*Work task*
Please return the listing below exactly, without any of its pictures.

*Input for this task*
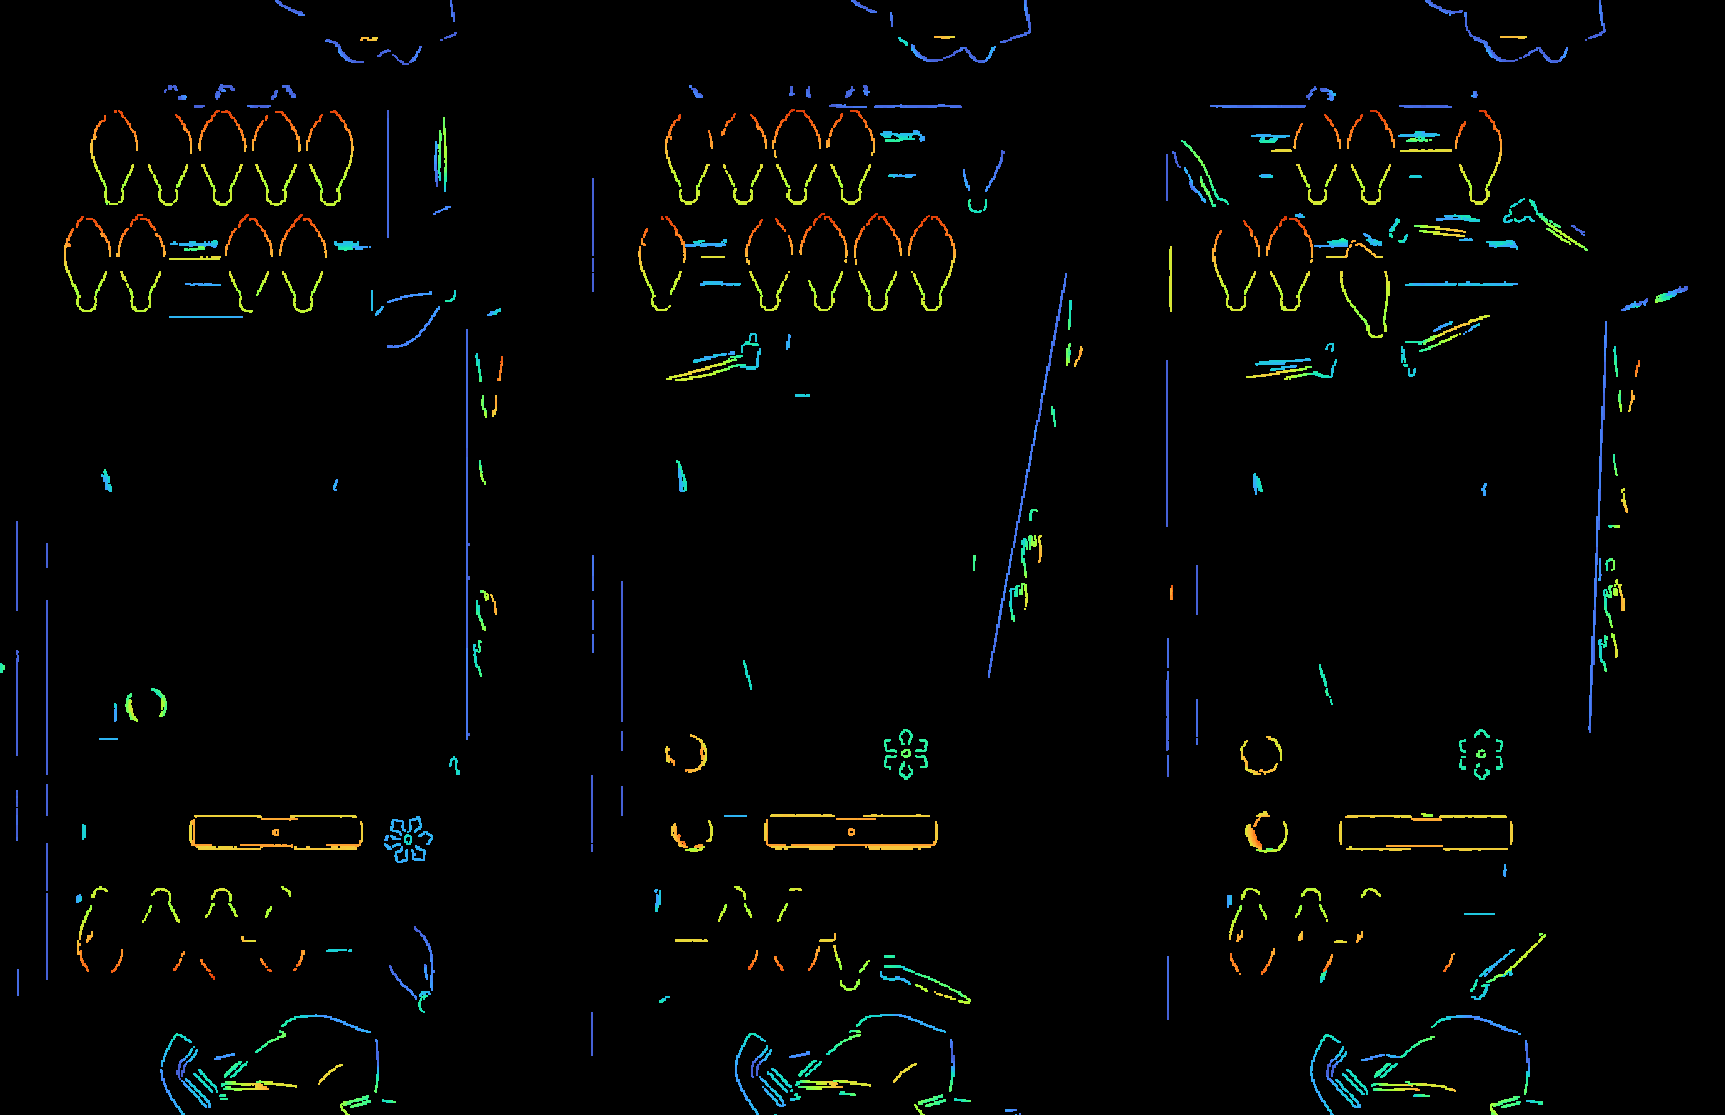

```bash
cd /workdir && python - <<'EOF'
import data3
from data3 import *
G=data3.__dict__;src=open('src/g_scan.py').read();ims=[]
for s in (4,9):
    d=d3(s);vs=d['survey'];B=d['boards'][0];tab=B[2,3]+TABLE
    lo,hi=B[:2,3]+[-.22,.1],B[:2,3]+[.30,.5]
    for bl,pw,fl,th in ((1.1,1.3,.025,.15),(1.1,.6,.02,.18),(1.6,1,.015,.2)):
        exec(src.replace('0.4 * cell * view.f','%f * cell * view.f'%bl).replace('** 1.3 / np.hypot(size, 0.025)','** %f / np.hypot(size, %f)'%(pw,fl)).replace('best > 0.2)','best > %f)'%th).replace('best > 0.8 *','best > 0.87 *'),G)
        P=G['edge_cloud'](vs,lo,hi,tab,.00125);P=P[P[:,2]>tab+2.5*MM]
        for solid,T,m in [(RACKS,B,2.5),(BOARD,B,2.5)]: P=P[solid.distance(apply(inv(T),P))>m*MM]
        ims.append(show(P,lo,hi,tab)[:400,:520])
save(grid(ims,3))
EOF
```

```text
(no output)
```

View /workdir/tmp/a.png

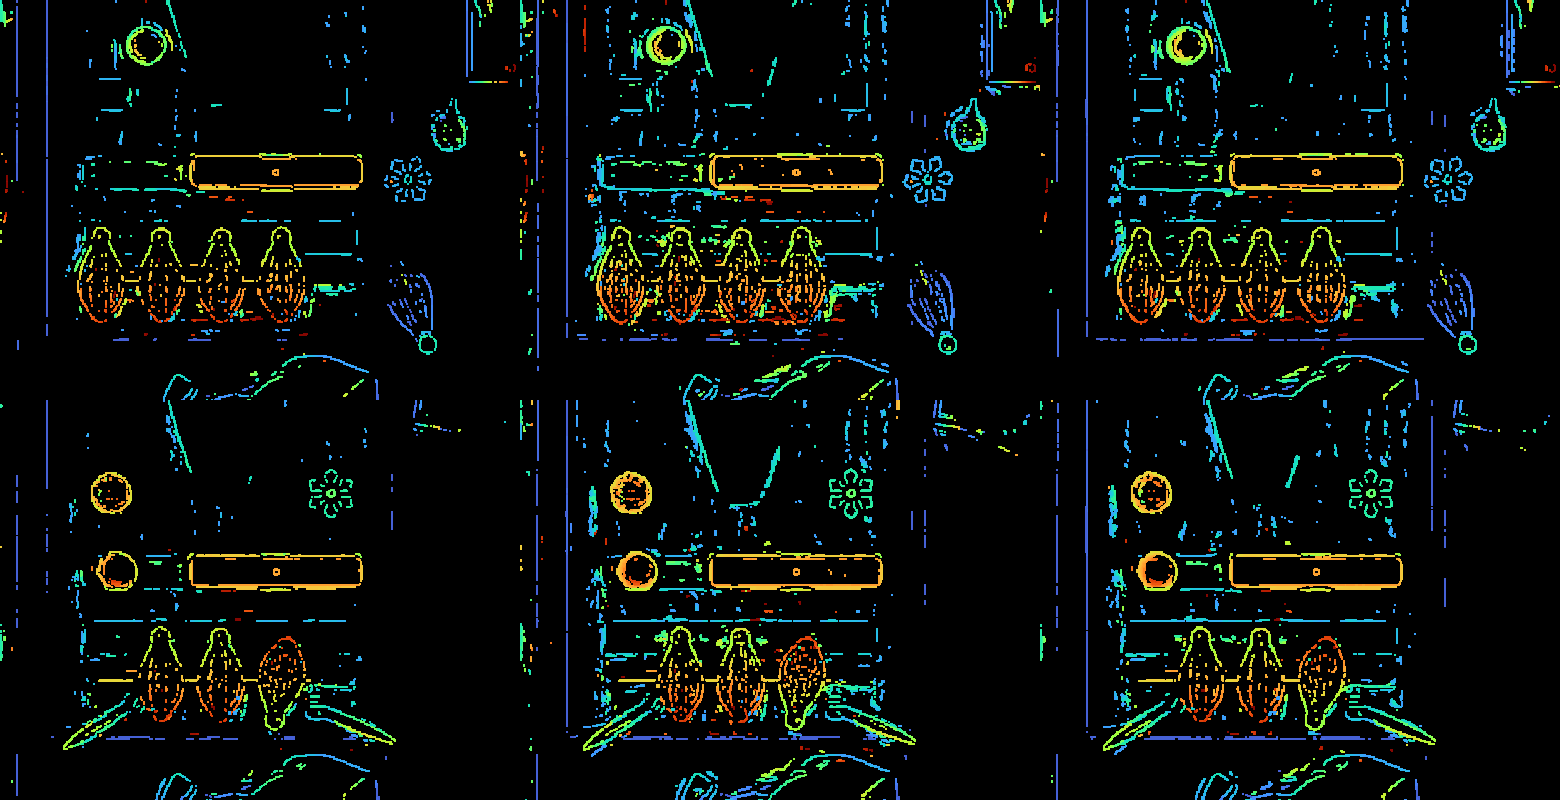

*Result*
```bash
cd /workdir && python - <<'EOF'
import data3
from data3 import *
G=data3.__dict__;src=open('src/g_scan.py').read();ims=[]
for s in (4,9):
    d=d3(s);vs=d['survey'];B=d['boards'][0];tab=B[2,3]+TABLE
    lo,hi=B[:2,3]+[-.22,.1],B[:2,3]+[.30,.5]
    for bl,pw,fl,th in ((1.1,1.3,.025,.15),(1.1,.6,.02,.18),(1.6,1,.015,.2)):
        exec(src.replace('0.4 * cell * view.f','%f * cell * view.f'%bl).replace('** 1.3 / np.hypot(size, 0.025)','** %f / np.hypot(size, %f)'%(pw,fl)).replace('best > 0.2)','best > %f)'%th).replace('best > 0.8 *','best > 0.87 *'),G)
        P=G['edge_cloud'](vs,lo,hi,tab,.00125);P=P[P[:,2]>tab+2.5*MM]
        for solid,T,m in [(RACKS,B,2.5),(BOARD,B,2.5)]: P=P[solid.distance(apply(inv(T),P))>m*MM]
        ims.append(show(P,lo,hi,tab)[:400,:520])
save(grid(ims,3))
EOF
```

```text
(no output)
```

View /workdir/tmp/a.png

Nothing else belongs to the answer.